Most of the coverage of the economy this campaign season will revolve around the question, “Is the economy doing well enough to get Barack Obama re-elected?” And to be sure his chances are just a little better than a coin flip given our current electorate. However, when historians look back at this period 25, 50, 100 years from now, they will be telling your children and grandchildren how Obamanomics worked.
For proof, look no further than Europe, which in response to debt crises in a few of the Eurozone’s members (Greece being everyone’s favorite example) embarked upon a continent-wide program of austerity. The idea behind forcing austerity on your citizens during an economic slowdown is that somehow by balancing government budgets, it will prove to the private sector that everything’s okay, and companies will start investing again...or something. Paul Krugman derisively calls this believing in the “confidence fairy.”
It's basic Keynesianism: when there is a lack of aggragate demand, the only entity that can spend money to prop up demand is the government. When both consumers and government slow their spending simultaneously, disaster ensues.
Now under David Cameron’s (or is it Rupert Murdoch’s?) stellar leadership, the UK has slipped back into recession. Britain’s economy shrank by .3 percent in the fourth quarter of 2011 and .2 percent in the first quarter of 2012, marking the start of its double-dip recession. Greece, Portugal, and Italy continue to be totally dysfunctional, Spain is back in recession, and Germany and France will likely end up there as well.
Meanwhile, the U.S. rescued the banks under George W. Bush, the Fed pumped enough cash into the economy to drown Godzilla, and in 2008 Obama restructured the auto industry to save the industrial Midwest and implemented a large fiscal stimulus that put somewhere between 2-3 million people back to work. All of these actions have paid off. To be sure, there is a fair critique that the stimulus should have been larger, that Obama should have been more aggressive with congress (half the stimulus was the largest middle-class tax cut ever, which was less efficient stimulus than direct spending and for which Obama got no credit from the shrieking yahoos who still think he raised their taxes).
Instead of slipping into a double-dip recession, though, the U.S. economy has grown for eleven straight quarters, and as Daniel Gross argues in this week’s Newsweek cover story, the dirty secret of the U.S. economy is that it has come out of the worst financial crisis since the Great Depression surprisingly resilient, adaptable and strong. Unemployment remains too high, but compared to Europe’s basket case and even the slowing fates of rapidly developing countries like China and Brazil, there is a case to be made that the U.S. has braved the last five years better than most of its peers.

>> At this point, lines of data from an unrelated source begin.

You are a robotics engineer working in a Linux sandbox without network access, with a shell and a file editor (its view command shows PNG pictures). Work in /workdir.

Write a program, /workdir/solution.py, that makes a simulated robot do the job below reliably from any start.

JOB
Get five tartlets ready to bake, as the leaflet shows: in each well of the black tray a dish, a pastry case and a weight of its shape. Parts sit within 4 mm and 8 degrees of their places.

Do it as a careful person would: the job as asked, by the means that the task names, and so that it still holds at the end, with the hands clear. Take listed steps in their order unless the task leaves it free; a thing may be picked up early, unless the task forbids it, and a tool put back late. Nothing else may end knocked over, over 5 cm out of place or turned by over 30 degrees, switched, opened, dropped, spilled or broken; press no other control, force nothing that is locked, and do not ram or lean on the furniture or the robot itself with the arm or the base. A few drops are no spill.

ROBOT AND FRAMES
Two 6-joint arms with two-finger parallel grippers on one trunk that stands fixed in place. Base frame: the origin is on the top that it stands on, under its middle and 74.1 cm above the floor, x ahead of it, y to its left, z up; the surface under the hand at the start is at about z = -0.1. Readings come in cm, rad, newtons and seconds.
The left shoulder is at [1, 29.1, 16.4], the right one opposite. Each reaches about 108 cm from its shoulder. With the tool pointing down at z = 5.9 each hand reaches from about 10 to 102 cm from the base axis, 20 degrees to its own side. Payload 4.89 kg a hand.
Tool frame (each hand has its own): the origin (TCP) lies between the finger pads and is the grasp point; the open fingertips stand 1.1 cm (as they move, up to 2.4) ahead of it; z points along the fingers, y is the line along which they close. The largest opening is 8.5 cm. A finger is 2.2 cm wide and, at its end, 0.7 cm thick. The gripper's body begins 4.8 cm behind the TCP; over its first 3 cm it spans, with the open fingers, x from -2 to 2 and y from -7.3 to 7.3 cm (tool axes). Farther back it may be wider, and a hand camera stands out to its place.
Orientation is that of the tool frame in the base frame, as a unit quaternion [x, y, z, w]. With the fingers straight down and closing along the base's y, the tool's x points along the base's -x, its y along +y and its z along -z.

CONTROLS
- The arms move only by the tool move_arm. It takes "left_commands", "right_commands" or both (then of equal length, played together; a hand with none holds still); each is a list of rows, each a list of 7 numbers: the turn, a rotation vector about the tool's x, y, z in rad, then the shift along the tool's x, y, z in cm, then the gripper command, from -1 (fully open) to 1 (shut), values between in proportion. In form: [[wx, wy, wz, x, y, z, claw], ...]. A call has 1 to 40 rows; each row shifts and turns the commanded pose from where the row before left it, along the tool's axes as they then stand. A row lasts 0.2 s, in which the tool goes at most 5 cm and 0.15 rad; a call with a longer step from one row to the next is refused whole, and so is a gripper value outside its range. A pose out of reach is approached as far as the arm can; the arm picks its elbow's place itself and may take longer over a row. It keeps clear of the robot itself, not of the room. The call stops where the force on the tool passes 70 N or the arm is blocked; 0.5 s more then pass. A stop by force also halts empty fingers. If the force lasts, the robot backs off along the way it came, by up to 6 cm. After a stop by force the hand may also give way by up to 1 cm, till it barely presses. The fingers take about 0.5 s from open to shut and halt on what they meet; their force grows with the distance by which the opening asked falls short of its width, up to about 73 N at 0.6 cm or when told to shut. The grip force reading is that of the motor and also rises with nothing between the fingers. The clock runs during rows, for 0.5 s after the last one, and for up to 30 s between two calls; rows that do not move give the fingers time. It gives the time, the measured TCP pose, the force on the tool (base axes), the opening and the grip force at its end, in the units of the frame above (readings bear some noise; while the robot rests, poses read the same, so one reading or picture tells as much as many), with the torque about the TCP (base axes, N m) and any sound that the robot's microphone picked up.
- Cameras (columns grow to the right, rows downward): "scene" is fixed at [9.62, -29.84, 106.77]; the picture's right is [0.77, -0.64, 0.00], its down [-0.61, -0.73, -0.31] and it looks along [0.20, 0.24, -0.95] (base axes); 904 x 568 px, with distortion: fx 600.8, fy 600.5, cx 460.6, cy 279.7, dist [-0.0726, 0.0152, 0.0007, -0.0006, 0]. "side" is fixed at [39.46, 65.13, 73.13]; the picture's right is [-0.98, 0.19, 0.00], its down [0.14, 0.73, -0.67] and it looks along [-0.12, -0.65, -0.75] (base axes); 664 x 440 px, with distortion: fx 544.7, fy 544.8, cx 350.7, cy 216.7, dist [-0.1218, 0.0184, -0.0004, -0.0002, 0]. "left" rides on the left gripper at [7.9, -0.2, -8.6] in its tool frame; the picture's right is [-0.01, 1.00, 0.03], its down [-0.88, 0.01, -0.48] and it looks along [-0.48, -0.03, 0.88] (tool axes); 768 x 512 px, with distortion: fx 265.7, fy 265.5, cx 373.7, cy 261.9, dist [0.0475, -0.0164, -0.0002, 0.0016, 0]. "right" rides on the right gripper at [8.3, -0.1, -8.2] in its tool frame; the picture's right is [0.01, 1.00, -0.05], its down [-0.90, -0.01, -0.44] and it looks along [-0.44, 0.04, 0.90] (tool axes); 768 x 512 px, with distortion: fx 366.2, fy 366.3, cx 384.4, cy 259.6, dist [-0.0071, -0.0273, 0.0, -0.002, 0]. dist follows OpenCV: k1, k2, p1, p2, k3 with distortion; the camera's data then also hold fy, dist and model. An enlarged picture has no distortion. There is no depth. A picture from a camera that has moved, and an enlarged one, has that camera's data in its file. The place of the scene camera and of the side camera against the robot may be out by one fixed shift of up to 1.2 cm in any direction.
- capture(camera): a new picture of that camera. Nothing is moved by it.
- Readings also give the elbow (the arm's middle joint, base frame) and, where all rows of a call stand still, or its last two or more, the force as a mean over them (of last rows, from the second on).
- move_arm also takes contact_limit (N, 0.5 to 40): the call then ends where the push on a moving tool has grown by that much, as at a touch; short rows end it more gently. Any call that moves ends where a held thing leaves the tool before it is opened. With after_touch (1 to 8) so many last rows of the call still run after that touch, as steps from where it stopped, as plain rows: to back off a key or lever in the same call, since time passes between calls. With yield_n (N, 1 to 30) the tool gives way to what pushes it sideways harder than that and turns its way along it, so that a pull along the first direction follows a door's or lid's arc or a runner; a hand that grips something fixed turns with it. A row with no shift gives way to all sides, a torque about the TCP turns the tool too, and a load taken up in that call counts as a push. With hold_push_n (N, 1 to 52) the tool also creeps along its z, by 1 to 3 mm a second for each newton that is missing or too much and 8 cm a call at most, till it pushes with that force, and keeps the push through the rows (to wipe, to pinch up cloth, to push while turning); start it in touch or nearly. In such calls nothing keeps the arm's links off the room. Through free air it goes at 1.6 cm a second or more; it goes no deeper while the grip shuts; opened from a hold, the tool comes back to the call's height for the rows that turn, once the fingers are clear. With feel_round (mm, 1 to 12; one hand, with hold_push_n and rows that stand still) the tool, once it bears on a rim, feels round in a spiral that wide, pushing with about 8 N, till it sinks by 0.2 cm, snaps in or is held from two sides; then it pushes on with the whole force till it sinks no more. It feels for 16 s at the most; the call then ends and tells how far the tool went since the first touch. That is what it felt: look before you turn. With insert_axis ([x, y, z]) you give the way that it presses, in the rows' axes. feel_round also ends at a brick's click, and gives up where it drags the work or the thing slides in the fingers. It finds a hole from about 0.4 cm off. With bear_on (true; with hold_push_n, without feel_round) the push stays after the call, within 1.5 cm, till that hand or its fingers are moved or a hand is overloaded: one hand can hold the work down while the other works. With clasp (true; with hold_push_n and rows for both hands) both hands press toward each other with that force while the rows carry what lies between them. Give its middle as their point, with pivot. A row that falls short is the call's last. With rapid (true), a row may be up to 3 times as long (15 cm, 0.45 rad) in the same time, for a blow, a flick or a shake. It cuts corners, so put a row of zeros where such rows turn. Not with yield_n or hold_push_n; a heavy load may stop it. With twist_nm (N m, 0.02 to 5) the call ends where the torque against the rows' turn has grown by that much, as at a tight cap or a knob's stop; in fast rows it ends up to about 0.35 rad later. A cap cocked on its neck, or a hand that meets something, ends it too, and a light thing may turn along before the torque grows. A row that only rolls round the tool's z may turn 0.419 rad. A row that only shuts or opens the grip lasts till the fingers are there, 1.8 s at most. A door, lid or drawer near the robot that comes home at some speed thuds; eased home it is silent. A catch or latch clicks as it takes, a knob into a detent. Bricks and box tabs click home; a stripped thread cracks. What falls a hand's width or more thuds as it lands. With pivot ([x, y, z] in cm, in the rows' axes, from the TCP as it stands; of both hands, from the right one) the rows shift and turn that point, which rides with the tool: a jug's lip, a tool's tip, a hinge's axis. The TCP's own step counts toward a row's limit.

In fact, all of our most recent job losses (since the stimulus) have come in the form of public sector layoffs, mostly because austerity-minded governors in cash-strapped states have been laying off teachers, firefighters, nurses, and policeman. If the federal government had given more aid to the states (or if Obama’s proposed American Jobs Act had somehow passed), those public sector layoffs wouldn’t be an anchor on the economy.
In “This Time Is Different: Eight Centuries of Financial Folly” University of Maryland economist Carmen Reinhart and Harvard economist Kenneth Rogoff give an expansive overview of sovereign-debt crises (like Greece) and banking crises (like the U.S. in the Great Depression and the crisis of 2008). The thrust of the book is that everyone thinks they’re the first people under the sun to watch their economies blow up, but the causes and the results are all pretty typical.
Most strikingly, they point out that following a banking crisis, unemployment spikes along with government debt due to a sudden fall in tax revenues, as has happened with us. They point out that on average unemployment rises for five years after a serious financial crisis. In our case, the unemployment rate topped out not long after Obama’s policies took effect. Tackling deficits in a time of high unemployment—as Europe tried and as Republicans want to try—makes no sense.
The irony of austerity measures is that they are triple-stupid. They deprive a hurting citizenry of a safety net that is sorely needed in hard times while doing nothing about employment. Therefore tax revenues remain low and even draconian cuts in government spending fail to make up that difference. The deficit barely shrinks or continues to grow anyway. We are seeing this exact scenario play out in Europe, where political turmoil has arisen and unemployment remains over 20 percent in some countries. The U.N.'s International Labor Organization has slammed Europe for this counter-productive approach.